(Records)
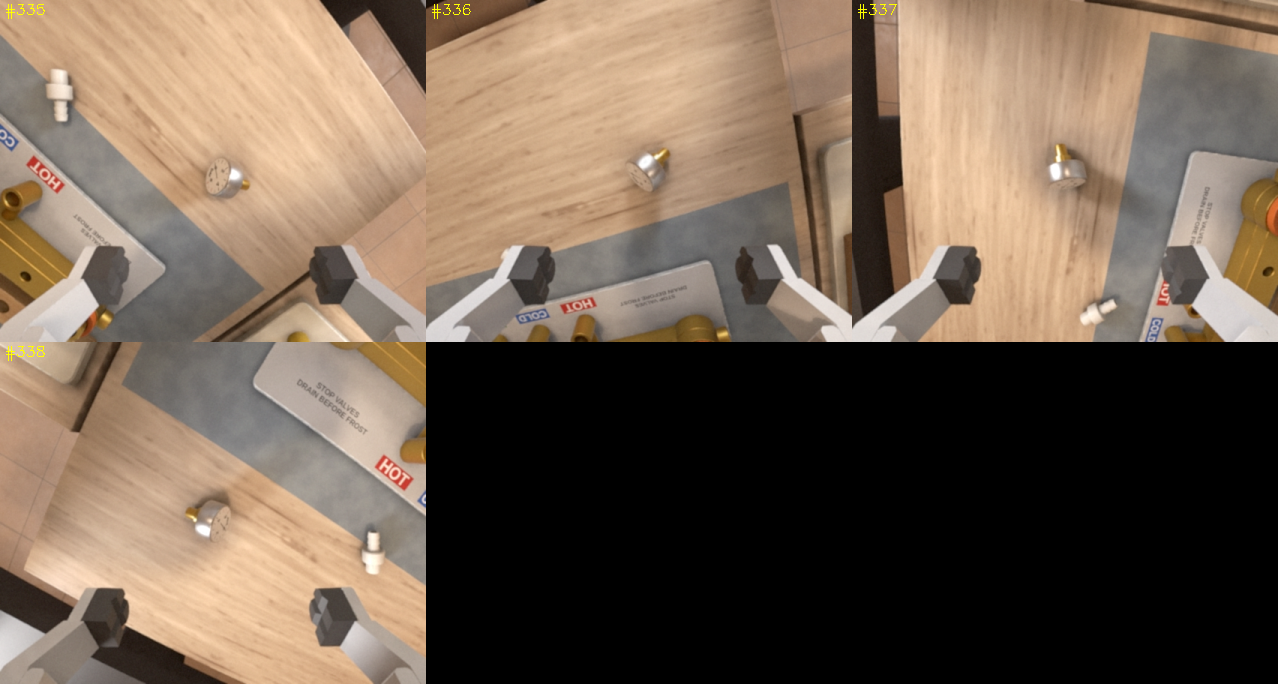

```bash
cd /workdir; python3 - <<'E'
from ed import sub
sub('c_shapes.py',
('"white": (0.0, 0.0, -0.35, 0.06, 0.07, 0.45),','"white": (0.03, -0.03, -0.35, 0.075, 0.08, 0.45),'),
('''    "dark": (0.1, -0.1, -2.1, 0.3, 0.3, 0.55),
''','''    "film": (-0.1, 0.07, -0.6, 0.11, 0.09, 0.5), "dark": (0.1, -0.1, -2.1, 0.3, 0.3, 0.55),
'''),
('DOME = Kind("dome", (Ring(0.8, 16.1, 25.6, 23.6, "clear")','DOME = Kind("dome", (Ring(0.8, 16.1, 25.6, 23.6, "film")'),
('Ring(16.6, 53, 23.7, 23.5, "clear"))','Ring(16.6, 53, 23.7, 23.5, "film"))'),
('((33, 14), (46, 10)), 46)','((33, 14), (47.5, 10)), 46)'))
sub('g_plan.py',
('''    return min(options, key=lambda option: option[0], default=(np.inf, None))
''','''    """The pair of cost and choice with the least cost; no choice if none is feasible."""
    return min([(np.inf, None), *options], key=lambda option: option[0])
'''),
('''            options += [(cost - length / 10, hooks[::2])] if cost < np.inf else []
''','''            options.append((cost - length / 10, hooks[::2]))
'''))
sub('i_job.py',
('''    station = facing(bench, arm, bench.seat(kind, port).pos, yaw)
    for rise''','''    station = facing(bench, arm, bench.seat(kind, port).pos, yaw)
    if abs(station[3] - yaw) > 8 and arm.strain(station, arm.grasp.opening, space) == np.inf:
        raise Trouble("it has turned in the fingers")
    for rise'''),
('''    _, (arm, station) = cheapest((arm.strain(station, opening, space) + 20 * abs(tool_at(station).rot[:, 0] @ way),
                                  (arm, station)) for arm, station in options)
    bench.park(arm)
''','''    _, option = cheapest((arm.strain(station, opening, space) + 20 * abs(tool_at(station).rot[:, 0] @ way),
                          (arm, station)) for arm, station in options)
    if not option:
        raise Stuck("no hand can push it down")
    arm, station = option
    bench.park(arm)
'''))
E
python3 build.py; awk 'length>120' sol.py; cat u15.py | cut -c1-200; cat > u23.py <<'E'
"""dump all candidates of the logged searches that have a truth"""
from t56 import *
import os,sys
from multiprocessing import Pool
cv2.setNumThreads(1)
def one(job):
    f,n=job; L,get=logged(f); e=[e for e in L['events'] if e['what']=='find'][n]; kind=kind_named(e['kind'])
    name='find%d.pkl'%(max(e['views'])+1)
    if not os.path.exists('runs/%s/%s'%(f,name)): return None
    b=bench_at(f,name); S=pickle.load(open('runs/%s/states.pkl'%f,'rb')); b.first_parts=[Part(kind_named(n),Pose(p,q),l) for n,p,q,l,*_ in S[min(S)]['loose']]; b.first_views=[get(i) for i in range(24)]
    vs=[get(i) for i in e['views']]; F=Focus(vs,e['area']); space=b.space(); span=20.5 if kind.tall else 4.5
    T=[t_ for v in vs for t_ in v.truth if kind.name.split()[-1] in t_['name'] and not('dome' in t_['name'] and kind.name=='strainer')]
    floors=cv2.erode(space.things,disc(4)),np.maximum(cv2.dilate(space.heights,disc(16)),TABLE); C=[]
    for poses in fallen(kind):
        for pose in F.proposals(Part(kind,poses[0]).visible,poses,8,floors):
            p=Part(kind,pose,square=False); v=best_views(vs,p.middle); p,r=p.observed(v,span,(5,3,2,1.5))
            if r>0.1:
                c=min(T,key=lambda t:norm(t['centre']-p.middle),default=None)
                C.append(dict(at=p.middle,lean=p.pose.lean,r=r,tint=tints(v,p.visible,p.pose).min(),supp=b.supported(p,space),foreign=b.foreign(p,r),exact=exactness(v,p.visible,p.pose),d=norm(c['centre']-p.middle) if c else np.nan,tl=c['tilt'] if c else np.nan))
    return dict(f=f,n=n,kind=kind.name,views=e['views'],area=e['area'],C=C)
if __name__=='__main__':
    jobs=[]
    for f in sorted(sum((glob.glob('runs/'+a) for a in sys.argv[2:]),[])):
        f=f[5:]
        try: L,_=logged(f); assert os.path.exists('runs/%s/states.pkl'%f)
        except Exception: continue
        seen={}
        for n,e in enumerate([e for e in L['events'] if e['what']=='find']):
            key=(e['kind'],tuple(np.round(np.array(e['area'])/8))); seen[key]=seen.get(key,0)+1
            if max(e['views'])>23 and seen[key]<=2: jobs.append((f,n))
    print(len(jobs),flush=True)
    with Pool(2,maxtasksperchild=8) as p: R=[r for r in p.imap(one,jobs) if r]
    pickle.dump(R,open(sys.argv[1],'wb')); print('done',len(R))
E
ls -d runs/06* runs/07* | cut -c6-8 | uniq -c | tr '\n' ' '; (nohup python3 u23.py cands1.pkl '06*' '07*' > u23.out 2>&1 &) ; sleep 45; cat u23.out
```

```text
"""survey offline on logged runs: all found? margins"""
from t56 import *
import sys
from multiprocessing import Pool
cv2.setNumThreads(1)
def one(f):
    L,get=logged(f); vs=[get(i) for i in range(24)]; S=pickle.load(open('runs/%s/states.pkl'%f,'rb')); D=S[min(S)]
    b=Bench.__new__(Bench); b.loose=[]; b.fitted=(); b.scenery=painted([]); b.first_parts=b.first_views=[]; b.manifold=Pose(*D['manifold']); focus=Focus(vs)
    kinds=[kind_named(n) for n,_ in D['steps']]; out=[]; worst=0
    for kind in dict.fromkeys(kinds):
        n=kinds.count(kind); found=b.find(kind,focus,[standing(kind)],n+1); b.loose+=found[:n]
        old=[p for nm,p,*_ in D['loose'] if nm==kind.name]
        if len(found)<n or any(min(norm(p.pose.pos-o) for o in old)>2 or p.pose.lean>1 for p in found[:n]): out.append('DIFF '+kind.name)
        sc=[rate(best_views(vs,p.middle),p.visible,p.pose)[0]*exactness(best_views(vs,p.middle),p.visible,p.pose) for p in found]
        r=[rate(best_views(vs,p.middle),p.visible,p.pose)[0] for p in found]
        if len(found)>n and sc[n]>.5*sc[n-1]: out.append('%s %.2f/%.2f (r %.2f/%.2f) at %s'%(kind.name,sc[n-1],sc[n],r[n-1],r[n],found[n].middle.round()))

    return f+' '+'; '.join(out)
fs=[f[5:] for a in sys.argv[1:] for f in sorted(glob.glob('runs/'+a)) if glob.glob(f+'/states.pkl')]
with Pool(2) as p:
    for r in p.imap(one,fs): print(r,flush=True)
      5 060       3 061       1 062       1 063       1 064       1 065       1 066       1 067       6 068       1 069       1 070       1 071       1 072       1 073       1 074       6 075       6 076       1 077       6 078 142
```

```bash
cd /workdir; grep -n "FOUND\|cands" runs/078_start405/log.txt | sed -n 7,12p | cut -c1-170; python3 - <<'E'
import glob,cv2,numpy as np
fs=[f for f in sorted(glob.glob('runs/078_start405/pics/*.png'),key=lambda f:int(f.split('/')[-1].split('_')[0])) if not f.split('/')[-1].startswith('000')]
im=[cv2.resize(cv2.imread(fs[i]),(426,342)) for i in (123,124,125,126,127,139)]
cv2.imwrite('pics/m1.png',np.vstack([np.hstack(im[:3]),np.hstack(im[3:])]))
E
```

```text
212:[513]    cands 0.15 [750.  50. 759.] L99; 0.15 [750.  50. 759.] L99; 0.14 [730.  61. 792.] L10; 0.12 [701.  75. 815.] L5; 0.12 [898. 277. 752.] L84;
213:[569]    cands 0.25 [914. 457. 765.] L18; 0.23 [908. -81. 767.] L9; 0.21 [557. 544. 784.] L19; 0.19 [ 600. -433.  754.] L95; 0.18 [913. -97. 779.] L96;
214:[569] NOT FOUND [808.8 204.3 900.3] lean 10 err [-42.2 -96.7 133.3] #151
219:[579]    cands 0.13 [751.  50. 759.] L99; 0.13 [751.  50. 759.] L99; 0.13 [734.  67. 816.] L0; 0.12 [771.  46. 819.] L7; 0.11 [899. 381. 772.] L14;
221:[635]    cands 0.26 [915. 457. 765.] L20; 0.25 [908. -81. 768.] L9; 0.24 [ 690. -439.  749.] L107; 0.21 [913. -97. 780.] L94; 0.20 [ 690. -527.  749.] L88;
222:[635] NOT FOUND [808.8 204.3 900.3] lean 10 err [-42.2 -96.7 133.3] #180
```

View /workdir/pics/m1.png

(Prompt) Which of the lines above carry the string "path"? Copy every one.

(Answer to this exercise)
    if not os.path.exists('runs/%s/%s'%(f,name)): return None
        try: L,_=logged(f); assert os.path.exists('runs/%s/states.pkl'%f)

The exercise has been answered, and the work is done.